On pensait que Road Trip allait simplement permettre de conduire des voitures dans American Truck Simulator. Quelques Ford, des Dodge, de jolies routes américaines et, pourquoi pas, deux ou trois missions pour justifier la promenade. En réalité, le projet semble être en train de jouer un rôle beaucoup plus important dans l’avenir des deux simulations de SCS Software.
Dans un long billet publié après la sortie de la mise à jour 1.60, le studio tchèque revient sur la création de son Improved Material System, ou système de matériaux amélioré. Derrière ce nom particulièrement peu sexy se cache une évolution visuelle plutôt convaincante des habitacles d’Euro Truck Simulator 2 et American Truck Simulator.
Mais surtout, on découvre comment les besoins de Road Trip ont forcé les développeurs à regarder sous le capot de leur moteur. Et à modifier des technologies qui profitaient jusqu’ici d’une retraite plutôt paisible.
Road Trip a fait ressortir les limites graphiques du moteur
Tout commence avec les voitures de Road Trip.
Contrairement aux cabines relativement grandes et lumineuses des poids lourds, les habitacles automobiles sont plus petits, plus fermés et souvent beaucoup plus sombres. En travaillant notamment sur la Ford Mustang de 1967, les équipes de SCS Software ont rapidement constaté que leur ancien système de rendu ne suivait plus.

Le moteur savait correctement afficher une surface directement éclairée. En revanche, il gérait beaucoup moins bien la lumière indirecte, c’est-à-dire la lumière réfléchie par l’environnement avant d’atteindre un objet.

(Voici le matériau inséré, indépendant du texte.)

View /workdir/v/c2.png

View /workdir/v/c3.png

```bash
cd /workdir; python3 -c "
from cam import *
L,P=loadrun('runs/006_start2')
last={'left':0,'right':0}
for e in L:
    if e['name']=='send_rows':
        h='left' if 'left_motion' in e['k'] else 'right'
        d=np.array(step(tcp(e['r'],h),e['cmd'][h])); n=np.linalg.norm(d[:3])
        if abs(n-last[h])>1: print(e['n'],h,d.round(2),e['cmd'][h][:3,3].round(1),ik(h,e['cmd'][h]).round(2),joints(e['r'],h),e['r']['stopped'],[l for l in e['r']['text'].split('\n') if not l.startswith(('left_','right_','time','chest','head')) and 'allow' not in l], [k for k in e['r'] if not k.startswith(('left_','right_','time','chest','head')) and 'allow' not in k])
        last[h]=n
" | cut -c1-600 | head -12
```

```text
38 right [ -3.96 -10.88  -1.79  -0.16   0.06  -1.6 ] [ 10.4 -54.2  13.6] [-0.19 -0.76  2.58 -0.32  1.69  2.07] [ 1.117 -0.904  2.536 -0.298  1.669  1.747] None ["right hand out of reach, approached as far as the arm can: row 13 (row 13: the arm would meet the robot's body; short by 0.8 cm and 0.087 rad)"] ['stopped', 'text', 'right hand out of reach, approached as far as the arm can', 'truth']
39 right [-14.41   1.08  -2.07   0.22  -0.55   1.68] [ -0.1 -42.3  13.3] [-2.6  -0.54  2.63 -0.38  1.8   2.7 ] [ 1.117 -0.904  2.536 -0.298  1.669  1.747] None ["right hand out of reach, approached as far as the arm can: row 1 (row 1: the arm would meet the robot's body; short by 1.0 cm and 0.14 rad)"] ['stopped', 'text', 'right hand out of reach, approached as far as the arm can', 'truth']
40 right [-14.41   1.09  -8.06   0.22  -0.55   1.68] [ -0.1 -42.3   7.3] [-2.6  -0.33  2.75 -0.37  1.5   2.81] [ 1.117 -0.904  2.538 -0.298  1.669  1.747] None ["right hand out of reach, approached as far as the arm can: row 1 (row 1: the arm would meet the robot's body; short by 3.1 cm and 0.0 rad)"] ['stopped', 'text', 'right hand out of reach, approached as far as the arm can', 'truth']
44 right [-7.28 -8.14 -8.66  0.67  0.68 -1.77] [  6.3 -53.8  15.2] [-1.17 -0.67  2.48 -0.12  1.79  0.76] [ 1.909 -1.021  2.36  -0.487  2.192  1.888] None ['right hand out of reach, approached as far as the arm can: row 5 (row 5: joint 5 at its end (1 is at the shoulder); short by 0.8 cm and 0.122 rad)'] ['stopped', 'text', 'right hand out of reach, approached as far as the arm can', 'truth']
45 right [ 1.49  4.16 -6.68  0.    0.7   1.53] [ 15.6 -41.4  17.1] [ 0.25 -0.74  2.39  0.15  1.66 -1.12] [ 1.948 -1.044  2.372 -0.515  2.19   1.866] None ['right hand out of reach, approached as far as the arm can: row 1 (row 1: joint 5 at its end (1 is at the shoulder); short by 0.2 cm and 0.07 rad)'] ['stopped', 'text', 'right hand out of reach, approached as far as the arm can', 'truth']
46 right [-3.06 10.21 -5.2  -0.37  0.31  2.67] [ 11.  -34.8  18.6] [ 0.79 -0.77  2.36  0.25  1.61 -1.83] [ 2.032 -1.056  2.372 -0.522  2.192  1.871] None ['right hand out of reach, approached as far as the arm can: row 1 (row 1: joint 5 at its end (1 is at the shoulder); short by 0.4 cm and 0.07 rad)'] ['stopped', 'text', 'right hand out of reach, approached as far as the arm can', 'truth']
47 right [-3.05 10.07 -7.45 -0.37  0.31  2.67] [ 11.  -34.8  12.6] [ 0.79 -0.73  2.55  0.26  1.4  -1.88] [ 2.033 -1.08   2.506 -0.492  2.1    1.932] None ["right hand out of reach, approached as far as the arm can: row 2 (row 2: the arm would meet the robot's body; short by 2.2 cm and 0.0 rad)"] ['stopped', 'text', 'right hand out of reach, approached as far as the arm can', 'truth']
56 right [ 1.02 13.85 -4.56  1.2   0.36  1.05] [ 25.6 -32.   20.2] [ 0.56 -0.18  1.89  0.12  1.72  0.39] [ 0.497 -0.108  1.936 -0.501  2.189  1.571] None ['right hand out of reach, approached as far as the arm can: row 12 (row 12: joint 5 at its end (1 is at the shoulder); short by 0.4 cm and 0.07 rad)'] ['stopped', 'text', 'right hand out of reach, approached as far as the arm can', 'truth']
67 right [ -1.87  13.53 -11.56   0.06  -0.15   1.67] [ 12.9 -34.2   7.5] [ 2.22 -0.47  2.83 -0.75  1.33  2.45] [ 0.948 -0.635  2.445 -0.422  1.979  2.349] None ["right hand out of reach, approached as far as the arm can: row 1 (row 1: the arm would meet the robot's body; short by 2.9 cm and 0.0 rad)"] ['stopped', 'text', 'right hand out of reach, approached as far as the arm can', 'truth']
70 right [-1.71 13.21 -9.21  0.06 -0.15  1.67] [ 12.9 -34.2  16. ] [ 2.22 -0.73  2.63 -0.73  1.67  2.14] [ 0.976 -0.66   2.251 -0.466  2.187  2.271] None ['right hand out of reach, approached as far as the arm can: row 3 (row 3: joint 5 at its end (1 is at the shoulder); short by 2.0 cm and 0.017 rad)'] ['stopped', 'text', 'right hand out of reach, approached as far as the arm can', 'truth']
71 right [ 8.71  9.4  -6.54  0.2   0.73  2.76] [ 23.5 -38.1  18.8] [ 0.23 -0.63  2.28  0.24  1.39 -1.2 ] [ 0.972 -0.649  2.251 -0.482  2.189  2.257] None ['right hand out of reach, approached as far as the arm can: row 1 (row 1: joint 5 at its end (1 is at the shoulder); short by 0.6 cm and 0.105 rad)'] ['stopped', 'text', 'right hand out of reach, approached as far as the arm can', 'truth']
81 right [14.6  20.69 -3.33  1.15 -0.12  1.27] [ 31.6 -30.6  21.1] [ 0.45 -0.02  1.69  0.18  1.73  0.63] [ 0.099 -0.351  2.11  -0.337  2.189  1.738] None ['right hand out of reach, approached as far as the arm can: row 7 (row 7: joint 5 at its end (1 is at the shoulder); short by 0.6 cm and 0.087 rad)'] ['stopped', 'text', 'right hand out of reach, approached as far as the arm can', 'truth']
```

Dans le monde réel, même un élément placé dans l’ombre reçoit une partie de la lumière ambiante. Celle-ci rebondit sur les vitres, les sièges, le tableau de bord ou encore les éléments extérieurs. Dans le moteur de SCS, cette information était jusqu’ici beaucoup trop limitée. Les zones non directement éclairées avaient donc tendance à devenir très sombres et les matériaux à perdre leur identité.
Cuir, plastique, tissu, métal ou surface peinte pouvaient finir par présenter un rendu assez similaire. Tout paraissait plus plat, particulièrement lorsque le soleil ne traversait pas directement le pare-brise.
Ce défaut était déjà visible dans les camions. Il est simplement devenu impossible à ignorer une fois enfermé dans l’habitacle d’une Mustang.
Une Ford Mustang de 1967 transformée en laboratoire
SCS Software n’a pas corrigé le problème en remontant simplement un curseur de luminosité. Le studio a utilisé la Ford Mustang de 1967 comme véhicule expérimental pour développer et valider son nouveau système.
Martin, Senior 3D Graphic Designer chez SCS Software et ancien responsable du contenu de Road Trip, explique avoir participé au choix du véhicule, aux recherches historiques, à la collecte de références et à la création du modèle. L’équipe a également pu observer une véritable Mustang, discuter avec son propriétaire et documenter précisément son intérieur.
Les artistes ne se sont pas contentés de noter qu’une pièce était en plastique ou en cuir. Ils ont étudié sa rugosité, son niveau de brillance, sa couleur, ses traces d’usure et sa manière de réfléchir la lumière.
Cela peut paraître excessif pour un jeu dans lequel nous passerons probablement une bonne partie de notre temps à regarder la route plutôt que la texture du vide-poche. Pourtant, c’est précisément ce travail qui permet ensuite de distinguer visuellement deux surfaces soumises au même éclairage.
La Mustang est ainsi devenue un banc d’essai. Une fois les matériaux réglés sur ce véhicule, les développeurs ont pu vérifier leur comportement en plein jour, dans l’ombre, la nuit ou sous différents environnements.
Et dès le départ, la technologie n’était pas destinée à rester enfermée dans Road Trip. Le système a été conçu pour pouvoir être adapté aux camions d’ATS et d’ETS2.
Pas de ray tracing, mais une utilisation astucieuse des cubemaps
Non, SCS Software n’a pas secrètement ajouté du path tracing dans ETS2 pendant que personne ne regardait.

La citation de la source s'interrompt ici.